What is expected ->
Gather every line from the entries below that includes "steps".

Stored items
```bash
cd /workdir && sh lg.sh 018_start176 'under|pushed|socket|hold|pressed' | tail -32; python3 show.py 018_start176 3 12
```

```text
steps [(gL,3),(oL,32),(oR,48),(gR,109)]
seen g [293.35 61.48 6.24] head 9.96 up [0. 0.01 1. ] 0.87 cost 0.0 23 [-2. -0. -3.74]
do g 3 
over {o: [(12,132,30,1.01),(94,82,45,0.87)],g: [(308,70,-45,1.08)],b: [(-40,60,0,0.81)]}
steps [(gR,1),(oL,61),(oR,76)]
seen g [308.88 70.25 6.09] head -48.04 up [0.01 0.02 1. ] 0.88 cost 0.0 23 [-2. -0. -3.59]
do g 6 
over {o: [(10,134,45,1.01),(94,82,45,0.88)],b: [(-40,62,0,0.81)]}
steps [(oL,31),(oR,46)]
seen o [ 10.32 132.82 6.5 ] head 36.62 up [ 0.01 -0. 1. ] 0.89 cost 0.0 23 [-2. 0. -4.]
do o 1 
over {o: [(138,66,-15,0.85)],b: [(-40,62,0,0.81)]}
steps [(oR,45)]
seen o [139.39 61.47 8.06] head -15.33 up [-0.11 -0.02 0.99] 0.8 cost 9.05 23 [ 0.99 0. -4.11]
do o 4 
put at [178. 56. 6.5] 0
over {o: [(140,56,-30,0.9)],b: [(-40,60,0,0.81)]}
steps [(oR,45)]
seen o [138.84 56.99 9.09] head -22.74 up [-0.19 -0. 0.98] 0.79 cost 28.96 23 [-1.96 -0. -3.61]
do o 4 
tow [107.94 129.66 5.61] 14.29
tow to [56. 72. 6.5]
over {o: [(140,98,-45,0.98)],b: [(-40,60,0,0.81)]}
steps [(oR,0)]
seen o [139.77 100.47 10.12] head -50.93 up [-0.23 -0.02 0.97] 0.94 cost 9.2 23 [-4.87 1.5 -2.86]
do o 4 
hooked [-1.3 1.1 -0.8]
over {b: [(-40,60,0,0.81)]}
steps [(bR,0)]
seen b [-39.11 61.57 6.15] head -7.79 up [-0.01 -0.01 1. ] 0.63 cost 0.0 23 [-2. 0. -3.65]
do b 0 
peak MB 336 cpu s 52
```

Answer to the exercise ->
steps [(gL,3),(oL,32),(oR,48),(gR,109)]
steps [(gR,1),(oL,61),(oR,76)]
steps [(oL,31),(oR,46)]
steps [(oR,45)]
steps [(oR,45)]
steps [(oR,0)]
steps [(bR,0)]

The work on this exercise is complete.